Archy is currently a single component in a larger system, but judging from announcements from the Raskin center, the name is intended to encompass the entire operating environment. Currently, it is something like a very idiomatic text editor extensible in python. Its aims are to produce a rich browsing and editing environment (including other media than text), within a single flexible and extensible environment. In this way it looks toward being a sort of GNU Emacs, but eschews the various modes that characterize it, emphasizing uniform behavior of keyboard commands regardless of the subject matter being viewed.

One interesting design feature of Archy is that it is orthogonally persistent: there is no "save" function. Everything you edit in Archy is persisted automatically, along with an unlimited "undo" buffer, so any change can be reverted. There is also no filesystem in Archy: documents of all types are created and joined by simple separator glyphs, editable like any other character. There is a simple "leap" interface to navigate documents, similar to incremental search, and more exotic mechanisms such as a ZoomingUserInterface (ZUI) are under development.
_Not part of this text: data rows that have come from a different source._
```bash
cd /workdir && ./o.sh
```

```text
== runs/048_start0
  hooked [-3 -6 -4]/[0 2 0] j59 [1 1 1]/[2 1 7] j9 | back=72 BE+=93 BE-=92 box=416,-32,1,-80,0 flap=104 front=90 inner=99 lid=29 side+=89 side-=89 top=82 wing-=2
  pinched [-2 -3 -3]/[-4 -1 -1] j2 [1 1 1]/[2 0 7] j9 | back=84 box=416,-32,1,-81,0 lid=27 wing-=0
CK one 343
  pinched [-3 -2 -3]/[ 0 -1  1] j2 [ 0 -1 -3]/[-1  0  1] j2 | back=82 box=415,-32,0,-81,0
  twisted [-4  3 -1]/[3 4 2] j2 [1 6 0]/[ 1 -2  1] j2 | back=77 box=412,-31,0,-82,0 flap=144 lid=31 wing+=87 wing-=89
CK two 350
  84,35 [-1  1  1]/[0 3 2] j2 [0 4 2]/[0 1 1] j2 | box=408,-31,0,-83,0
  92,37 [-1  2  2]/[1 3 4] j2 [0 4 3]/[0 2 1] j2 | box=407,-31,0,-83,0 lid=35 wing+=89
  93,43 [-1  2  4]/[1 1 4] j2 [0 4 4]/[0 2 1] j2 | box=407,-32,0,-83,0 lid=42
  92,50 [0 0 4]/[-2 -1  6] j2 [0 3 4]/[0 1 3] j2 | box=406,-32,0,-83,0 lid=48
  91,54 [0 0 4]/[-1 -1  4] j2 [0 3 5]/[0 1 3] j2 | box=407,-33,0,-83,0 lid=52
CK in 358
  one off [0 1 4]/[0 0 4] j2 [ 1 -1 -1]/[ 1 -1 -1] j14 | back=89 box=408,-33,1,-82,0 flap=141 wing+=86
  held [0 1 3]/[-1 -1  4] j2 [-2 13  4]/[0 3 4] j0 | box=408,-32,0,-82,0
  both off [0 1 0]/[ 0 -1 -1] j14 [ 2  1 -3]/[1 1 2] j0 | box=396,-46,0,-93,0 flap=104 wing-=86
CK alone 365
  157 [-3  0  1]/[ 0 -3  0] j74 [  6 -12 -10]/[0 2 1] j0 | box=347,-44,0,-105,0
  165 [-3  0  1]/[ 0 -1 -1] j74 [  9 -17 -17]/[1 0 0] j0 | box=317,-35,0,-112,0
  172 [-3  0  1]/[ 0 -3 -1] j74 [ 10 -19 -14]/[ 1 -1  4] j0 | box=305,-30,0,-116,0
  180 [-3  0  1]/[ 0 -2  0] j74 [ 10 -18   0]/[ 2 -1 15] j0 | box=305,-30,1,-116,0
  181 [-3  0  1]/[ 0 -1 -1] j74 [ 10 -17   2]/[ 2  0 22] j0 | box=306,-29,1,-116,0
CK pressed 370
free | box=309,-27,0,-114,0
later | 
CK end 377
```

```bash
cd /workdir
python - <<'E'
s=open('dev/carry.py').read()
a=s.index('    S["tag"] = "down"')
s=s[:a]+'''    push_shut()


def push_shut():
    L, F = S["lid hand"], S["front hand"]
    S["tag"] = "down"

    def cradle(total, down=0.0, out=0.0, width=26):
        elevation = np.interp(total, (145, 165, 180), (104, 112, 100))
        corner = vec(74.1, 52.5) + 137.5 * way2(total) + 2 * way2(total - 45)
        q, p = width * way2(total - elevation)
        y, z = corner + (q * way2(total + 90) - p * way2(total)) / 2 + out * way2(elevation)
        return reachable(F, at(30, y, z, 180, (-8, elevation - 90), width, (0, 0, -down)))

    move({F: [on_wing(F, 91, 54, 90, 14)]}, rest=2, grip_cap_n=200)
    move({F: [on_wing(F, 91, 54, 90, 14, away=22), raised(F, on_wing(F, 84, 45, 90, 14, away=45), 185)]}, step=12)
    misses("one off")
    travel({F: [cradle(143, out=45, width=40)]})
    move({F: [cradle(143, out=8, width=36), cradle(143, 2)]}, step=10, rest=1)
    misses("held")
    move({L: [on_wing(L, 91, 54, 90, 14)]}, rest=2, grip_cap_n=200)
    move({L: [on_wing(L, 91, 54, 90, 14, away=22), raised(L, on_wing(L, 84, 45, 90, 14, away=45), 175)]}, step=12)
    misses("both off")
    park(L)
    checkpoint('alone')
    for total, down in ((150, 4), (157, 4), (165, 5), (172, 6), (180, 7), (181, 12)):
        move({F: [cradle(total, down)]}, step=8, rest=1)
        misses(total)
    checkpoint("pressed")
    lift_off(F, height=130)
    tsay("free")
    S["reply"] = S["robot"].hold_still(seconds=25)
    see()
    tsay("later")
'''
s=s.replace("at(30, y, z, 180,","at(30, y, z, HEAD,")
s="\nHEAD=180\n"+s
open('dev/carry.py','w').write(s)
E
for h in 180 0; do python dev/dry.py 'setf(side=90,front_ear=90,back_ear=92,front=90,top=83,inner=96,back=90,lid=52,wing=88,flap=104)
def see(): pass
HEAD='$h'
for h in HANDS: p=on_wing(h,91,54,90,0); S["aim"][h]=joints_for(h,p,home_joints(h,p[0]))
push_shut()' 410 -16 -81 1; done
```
objective summary above this line, please, subjective commentary below

The release of Archy as of May 2005 is something of a proof of concept -- an "alpha" release that lives up to that designation. However, with full-time paid developers working from well-established (if not always accepted) principles, there should be a clear development roadmap. RCHI tends to play its cards rather close however (Eric Raymond would call them very much a "cathedral"), so the roadmap isn't quite as public as it should be.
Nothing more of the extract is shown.